Наша дивизия, с блестящим на солнце оружием, с разноцветными мундирами, с [27] главным штабом, скакавшим по ее рядам, со множеством окружавших ее зрителей, сидевших верхом и в каретах щеголеватых дам и пр. и пр., перенеся, так сказать, на Тулонский гласис Гандский бульвар (Один из Парижских бульваров, находящихся в средине города.), представляла собою прекрасное зрелище, когда Принц делал смотр оной; но это еще ничего не значило в сравнении с рейдом, в то время, когда Принц посещал Адмиральский корабль.

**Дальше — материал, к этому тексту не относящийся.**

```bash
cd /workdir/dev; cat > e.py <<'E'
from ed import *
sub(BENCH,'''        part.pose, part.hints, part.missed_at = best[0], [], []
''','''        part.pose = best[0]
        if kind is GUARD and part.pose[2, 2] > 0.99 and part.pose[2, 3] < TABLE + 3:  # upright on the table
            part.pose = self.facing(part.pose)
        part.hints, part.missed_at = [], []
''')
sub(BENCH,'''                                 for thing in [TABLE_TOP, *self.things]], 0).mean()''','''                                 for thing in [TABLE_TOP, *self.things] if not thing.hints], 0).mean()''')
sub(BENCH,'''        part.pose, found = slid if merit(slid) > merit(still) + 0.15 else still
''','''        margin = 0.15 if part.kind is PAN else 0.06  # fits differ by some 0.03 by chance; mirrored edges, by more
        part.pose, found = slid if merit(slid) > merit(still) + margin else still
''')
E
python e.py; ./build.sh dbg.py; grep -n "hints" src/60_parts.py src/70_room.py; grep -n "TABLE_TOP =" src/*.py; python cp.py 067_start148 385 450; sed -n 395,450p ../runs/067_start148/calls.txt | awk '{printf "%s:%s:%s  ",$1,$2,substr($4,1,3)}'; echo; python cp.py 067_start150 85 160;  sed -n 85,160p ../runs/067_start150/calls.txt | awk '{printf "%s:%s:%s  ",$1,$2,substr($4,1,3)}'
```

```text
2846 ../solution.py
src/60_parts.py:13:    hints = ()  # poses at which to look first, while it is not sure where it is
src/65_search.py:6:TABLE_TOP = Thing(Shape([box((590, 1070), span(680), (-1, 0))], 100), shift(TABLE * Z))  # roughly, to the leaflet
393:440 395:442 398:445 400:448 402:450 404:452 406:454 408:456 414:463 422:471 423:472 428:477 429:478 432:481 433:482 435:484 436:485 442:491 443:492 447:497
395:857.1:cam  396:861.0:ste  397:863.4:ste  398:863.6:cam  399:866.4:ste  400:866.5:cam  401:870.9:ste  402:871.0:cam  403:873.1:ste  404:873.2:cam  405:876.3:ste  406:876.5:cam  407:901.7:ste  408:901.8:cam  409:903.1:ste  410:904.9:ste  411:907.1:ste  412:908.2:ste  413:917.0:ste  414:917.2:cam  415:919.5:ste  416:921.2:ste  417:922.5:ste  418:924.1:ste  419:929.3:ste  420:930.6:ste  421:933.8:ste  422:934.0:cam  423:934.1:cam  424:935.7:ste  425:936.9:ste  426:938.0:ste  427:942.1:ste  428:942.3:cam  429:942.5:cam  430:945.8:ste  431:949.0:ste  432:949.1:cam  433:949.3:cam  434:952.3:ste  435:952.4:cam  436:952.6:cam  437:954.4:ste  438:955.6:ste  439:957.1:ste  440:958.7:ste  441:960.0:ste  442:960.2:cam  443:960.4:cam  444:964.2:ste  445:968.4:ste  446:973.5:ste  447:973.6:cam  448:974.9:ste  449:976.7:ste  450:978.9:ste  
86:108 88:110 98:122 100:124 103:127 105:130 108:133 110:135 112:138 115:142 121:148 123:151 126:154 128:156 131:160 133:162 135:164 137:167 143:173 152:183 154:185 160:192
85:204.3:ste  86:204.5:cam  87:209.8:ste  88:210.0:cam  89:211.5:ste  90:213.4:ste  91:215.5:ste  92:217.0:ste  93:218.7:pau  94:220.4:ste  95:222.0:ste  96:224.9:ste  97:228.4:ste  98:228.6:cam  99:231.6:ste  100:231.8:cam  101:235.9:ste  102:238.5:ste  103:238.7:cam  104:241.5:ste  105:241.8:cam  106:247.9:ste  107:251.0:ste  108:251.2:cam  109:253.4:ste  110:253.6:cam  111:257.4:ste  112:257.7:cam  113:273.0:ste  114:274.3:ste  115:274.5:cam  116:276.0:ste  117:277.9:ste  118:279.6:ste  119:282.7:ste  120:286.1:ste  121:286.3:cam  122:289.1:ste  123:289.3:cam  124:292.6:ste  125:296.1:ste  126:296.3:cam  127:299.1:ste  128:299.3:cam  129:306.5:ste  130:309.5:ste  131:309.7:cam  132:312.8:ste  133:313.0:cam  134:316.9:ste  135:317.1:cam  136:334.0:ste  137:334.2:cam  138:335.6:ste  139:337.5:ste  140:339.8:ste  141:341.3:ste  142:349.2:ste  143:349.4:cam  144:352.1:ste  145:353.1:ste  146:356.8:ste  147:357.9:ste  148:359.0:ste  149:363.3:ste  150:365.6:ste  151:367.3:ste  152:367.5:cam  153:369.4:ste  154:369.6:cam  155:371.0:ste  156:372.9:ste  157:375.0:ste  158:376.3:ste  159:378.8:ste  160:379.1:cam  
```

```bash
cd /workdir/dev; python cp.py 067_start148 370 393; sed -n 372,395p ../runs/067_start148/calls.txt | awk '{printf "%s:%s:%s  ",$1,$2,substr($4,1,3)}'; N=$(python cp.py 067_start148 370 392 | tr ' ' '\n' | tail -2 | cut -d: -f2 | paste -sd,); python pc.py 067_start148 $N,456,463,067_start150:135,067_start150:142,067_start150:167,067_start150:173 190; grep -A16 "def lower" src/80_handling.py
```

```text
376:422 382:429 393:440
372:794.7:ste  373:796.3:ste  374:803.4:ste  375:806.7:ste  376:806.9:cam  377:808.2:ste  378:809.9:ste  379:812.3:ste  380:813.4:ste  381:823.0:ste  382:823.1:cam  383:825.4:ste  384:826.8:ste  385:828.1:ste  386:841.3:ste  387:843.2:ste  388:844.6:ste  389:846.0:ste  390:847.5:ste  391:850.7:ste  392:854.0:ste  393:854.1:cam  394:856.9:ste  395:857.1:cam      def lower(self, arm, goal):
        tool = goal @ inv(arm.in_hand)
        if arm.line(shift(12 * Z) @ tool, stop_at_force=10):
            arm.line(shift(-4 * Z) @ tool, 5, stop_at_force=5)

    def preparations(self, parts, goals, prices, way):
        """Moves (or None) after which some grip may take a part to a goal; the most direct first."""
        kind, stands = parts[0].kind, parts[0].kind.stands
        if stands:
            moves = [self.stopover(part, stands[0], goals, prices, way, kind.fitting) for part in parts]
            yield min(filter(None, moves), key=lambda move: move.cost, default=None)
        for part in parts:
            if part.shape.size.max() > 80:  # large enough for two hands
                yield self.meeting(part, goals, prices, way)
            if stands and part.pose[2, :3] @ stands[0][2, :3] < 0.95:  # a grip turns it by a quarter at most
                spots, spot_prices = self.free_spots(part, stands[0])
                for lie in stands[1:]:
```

При виде сего светлоголубого моря, гладкого, как зеркало, и отражавшего в себе широкими бороздами лучи Провансского солнца, либо дробившего их на миллионы искрившихся блесток; при виде сих больших кораблей, с матросами в белой одежде по реям, по снастям и на верхней палубе, с многоразличными флагами и вымпелами, и посреди всех сих кораблей, катера, на коем находился Принц, блиставшего позолотой, и плававшего между ними в сопровождении множества других мелких судов; при виде всего этого, в раме берегов, коих пески, желтого золотистого цвета, исчезали под нарядными толпами людей, а холмики пестрелись тысячью [28] красок от белых платьев, шалей и шляпок женщин, которым из учтивости были уступлены сии высоты, казавшиеся издали огромными корзинами цветов, кои рука художника не могла бы лучше разместить; — при виде всего этого, говорю, вы бы сознались, что это не просто великолепное зрелище, но поистине какая-то картина волшебная, фантасмагорическая. Вы бы поняли также, сколь естественно было то, что Е. В. Дофин, очарованный всем этим, несколько раз повторял в продолжение сей прогулки, то Главнокомандующему Генералу, то Адмиралу: «Как вы счастливы, что начальствуете таким прекрасным войском, такою прекрасною эскадрой!»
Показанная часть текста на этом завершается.